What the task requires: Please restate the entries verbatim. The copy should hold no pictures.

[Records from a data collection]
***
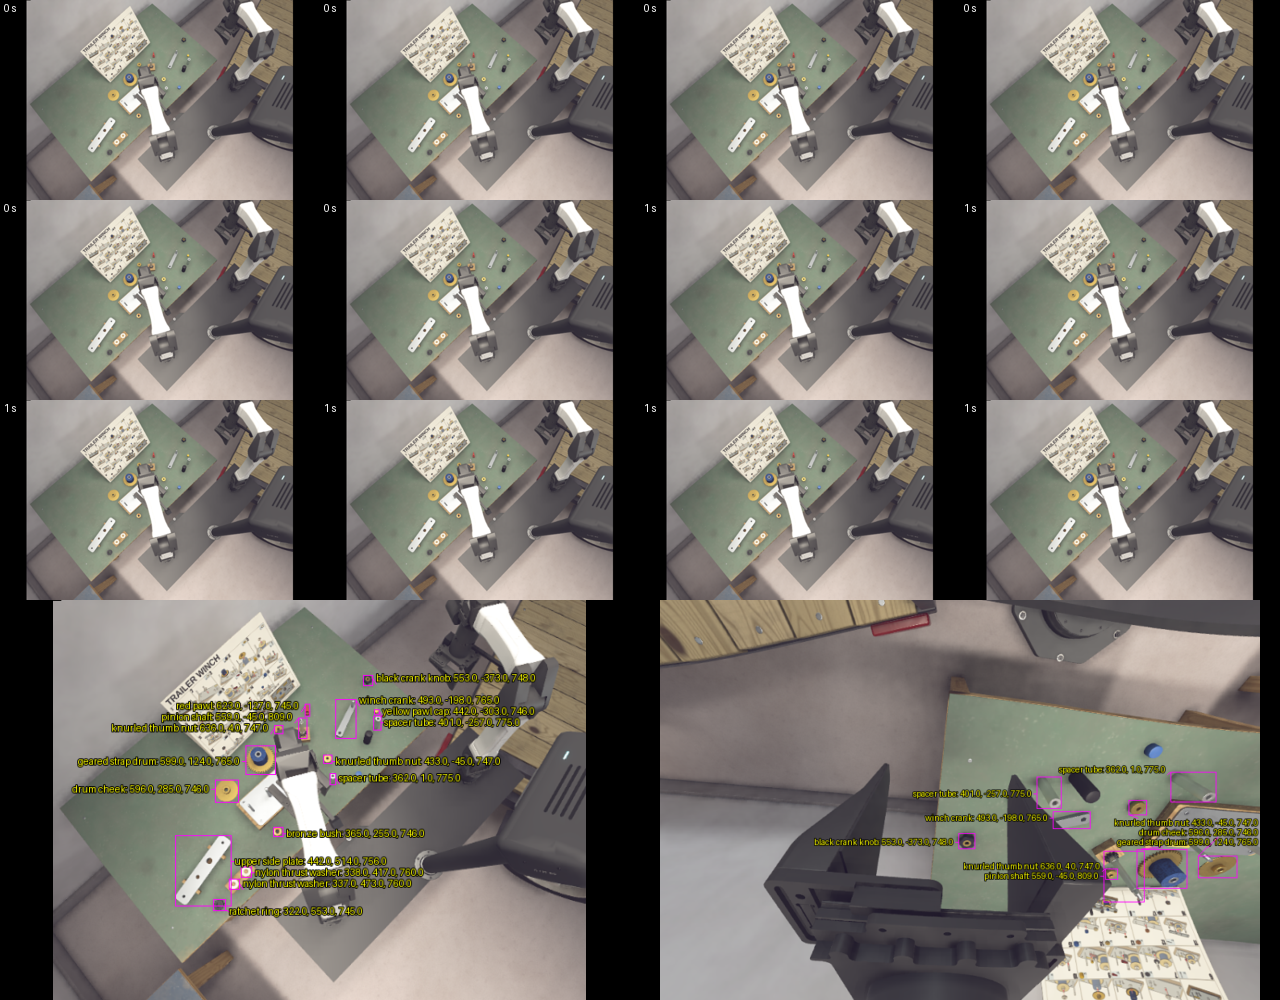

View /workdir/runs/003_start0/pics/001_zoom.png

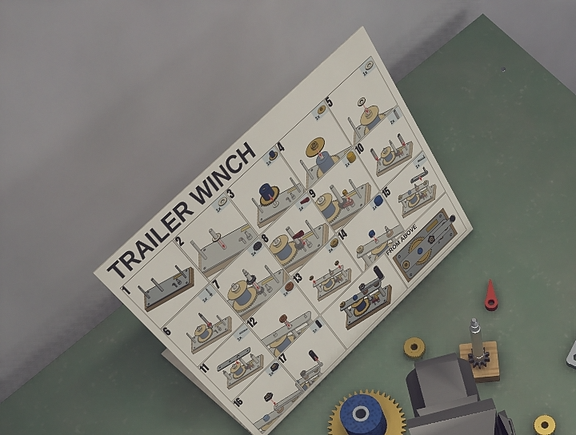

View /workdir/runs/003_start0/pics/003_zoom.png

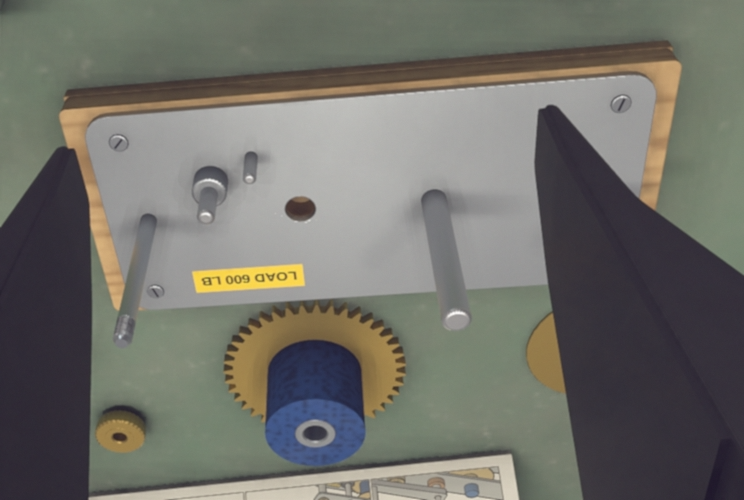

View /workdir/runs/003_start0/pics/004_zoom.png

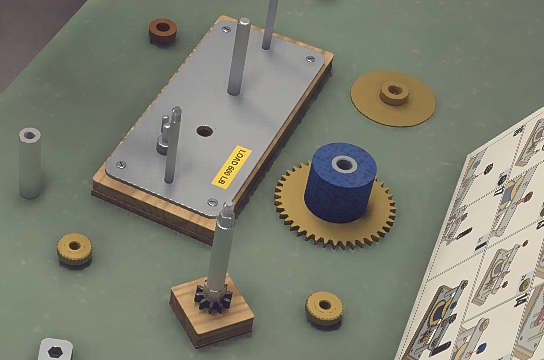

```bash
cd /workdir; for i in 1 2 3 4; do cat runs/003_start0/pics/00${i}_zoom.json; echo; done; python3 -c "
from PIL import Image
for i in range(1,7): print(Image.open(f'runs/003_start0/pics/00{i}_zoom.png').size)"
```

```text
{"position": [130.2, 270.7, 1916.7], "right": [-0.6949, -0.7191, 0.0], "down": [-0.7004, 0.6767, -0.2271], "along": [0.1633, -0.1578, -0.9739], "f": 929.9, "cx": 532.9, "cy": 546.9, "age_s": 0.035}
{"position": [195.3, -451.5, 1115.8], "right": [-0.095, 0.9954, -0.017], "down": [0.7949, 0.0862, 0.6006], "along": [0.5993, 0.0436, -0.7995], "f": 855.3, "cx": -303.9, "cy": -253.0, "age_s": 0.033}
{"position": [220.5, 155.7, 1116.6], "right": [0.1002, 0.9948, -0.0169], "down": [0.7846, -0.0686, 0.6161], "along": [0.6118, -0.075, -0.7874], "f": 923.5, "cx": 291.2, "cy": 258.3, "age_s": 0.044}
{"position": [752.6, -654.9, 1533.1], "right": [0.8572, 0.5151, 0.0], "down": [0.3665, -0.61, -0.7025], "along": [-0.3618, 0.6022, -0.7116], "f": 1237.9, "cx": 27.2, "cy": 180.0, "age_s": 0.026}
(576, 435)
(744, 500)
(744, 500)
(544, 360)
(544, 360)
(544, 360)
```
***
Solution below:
View /workdir/runs/003_start0/pics/001_zoom.png


View /workdir/runs/003_start0/pics/003_zoom.png


View /workdir/runs/003_start0/pics/004_zoom.png


```bash
cd /workdir; for i in 1 2 3 4; do cat runs/003_start0/pics/00${i}_zoom.json; echo; done; python3 -c "
from PIL import Image
for i in range(1,7): print(Image.open(f'runs/003_start0/pics/00{i}_zoom.png').size)"
```

```text
{"position": [130.2, 270.7, 1916.7], "right": [-0.6949, -0.7191, 0.0], "down": [-0.7004, 0.6767, -0.2271], "along": [0.1633, -0.1578, -0.9739], "f": 929.9, "cx": 532.9, "cy": 546.9, "age_s": 0.035}
{"position": [195.3, -451.5, 1115.8], "right": [-0.095, 0.9954, -0.017], "down": [0.7949, 0.0862, 0.6006], "along": [0.5993, 0.0436, -0.7995], "f": 855.3, "cx": -303.9, "cy": -253.0, "age_s": 0.033}
{"position": [220.5, 155.7, 1116.6], "right": [0.1002, 0.9948, -0.0169], "down": [0.7846, -0.0686, 0.6161], "along": [0.6118, -0.075, -0.7874], "f": 923.5, "cx": 291.2, "cy": 258.3, "age_s": 0.044}
{"position": [752.6, -654.9, 1533.1], "right": [0.8572, 0.5151, 0.0], "down": [0.3665, -0.61, -0.7025], "along": [-0.3618, 0.6022, -0.7116], "f": 1237.9, "cx": 27.2, "cy": 180.0, "age_s": 0.026}
(576, 435)
(744, 500)
(744, 500)
(544, 360)
(544, 360)
(544, 360)
```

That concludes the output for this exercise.